One of the prisoners is Felix Ndayambaje, a man in his early 20s who has confessed to raping his neighbor. "I have confessed because I was still young when I committed that act," he said. "I have confessed so that I may ask for forgiveness." A few miles away Salviana Mukagatare, 30, crossed a dirt road through a banana grove. A triangular scar -- three chops from a machete -- runs from below her right eye to her ear. Her right hand, chopped twice, is a limp claw. She is the only member of her family to survive the massacres in her village in April 1994. "Forgive?" she asked. "No, I can't."

Five years after an event of singular evil, Rwandans are still playing out a quiet drama -- person by person, village by village -- of regret, forgiveness and at times defiance. But while the wounds are still fresh, as people re-imagine themselves and each other after such horror, much of the change here since 1994 seems for the good, if tenuously so.

Hutu and Tutsi are again living side by side, as they did for centuries. Rwanda is largely peaceful. Last week, the Tutsi-controlled government held local elections, the first in many years.

Wellars Rwagasore, a 45-year-old farmer in Nyarubuye district, in the east, did not vote only for members of his own ethnic group, the Tutsi. Of eight positions, he chose four Hutu, from the group that rose up and killed at least half a million Tutsi and moderate Hutu who stood in the way. "The government says to live together and be reconciled," he said. "We have to forget it."

Yet hope sits alongside a fair share of pessimism. Many say Hutu and Tutsi are still far apart in their hearts. Intermarriage, once so common it is hard to tell who is who, is now rare. There are still some 125,000 genocide suspects in jail, and they are dying from AIDS or tuberculosis faster than they can be brought to trial to bring some sense of justice to both sides.

In many ways, the ethnic conflict has shifted its battle ground to the war in eastern Congo, fought largely between Rwandan soldiers, mostly Tutsi, and the Hutu militias that carried out the killings in 1994. And while the government has won support from outside nations for working to reunite the two groups, it faces criticism for growing corruption and sometimes uneven distribution of property and jobs.

In an interview last week, Maj.
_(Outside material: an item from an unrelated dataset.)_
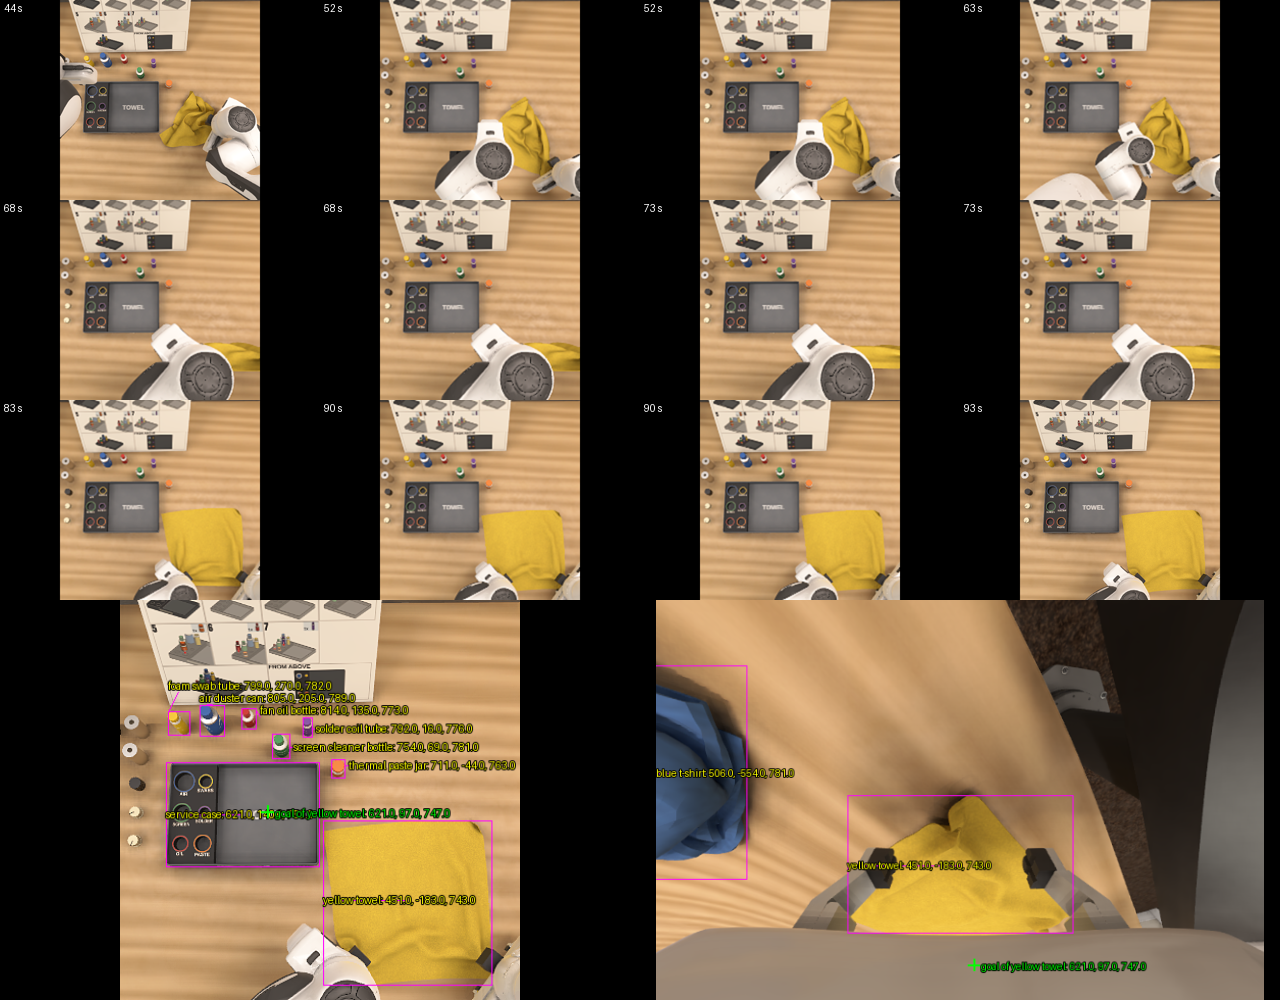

Gen. Paul Kagame, who led the army of exiled Tutsi who took power in 1994, admitted to some of the worst of the accusations, including reports that his soldiers had killed civilians in their fight against Hutu extremists. But overall, he contended, the government has done its best to root out excesses and recreate Rwanda. "After five years, there is a long way to go," said Kagame, 41, the vice president and the nation's real political power. "We can't overcome this complex situation in five years."

Some critics wonder how long the government can keep its mandate, which rests on its having defeated the Hutu powers that planned and carried out the killings. But there is no question that the events that began on April 6, 1994 -- when the plane of the Hutu President, Juvenal Habyarimana, was shot down and the organized massacre of Tutsi erupted -- still seep into every corner of life. Esther Mujaway, 40, is one of only a few dozen counselors in Rwanda. Two pictures hang on the wall of her home in Kigali: one of her husband, Paul, reclining in a field; the other of her and Paul drinking beer through straws at their wedding. Paul was killed on the road outside the school where he taught. She helped start a widows' support group.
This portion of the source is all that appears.